The program ranges from smart service findability and provision that would help a person in a specific situation or service need, to the DigiMe, with its dimensions of individual wellbeing and empowerment, and finally to a new kind of AI-driven society where all service production is a reflection of data-analyzed states of wellbeing and service needs of the population and individuals.

From an individual and societal point of view, human-centricity in AuroraAI means that AuroraAI enables services to be more accessible, effective and better-targeted at people's real needs. It aims to put an end to the way people are passed between agencies in order to enable people to manage their lives more easily.

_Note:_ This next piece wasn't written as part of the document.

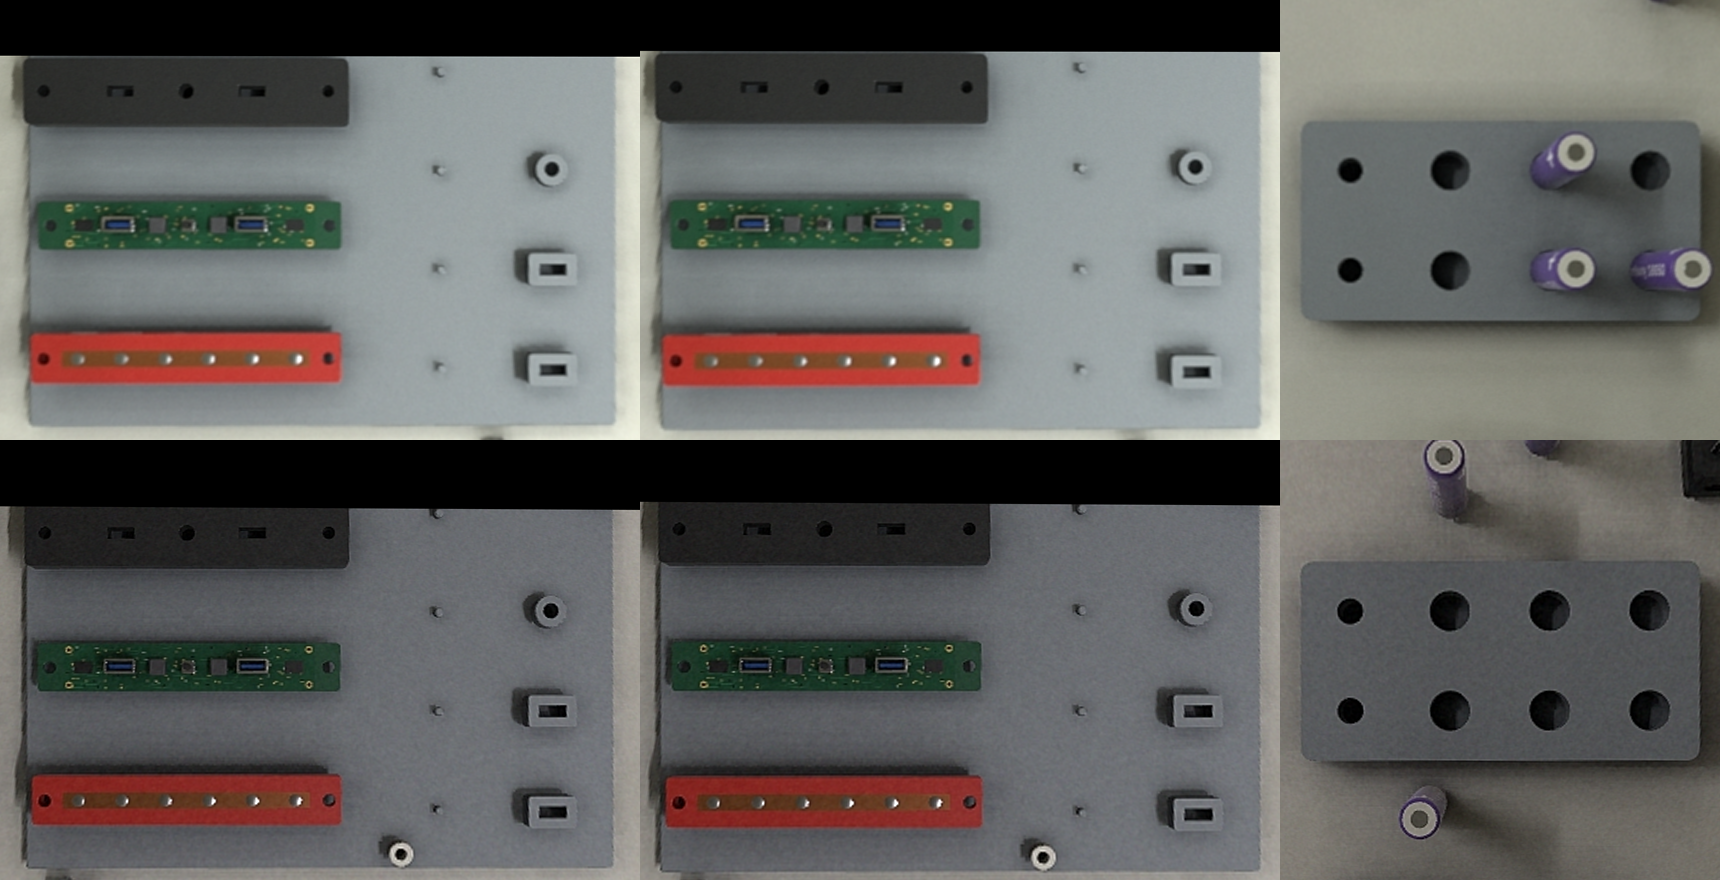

From a technical point of view, human-centricity in AuroraAI means taking account the person as a whole upon the provision of the services. This is opposite to a business-centric view, where a person is seen as a customer, and where, for example, the tax administration, a national church, employment service, or a golf club each has a different view of the user, only providing services in their own context and from their own organizational silos. This specialization works in terms of efficiency, but for the end-user it offers only a suboptimal solution to any complex life situation: there is rarely any single service or entity that can help the user with a wide range of different problems. In AuroraAI, it is assumed that providing a technical solution to connect current, siloed services together, combining the viewpoints of several organizations and providing in situ service combinations from several cross-sectoral organizations, truly results in more holistic help.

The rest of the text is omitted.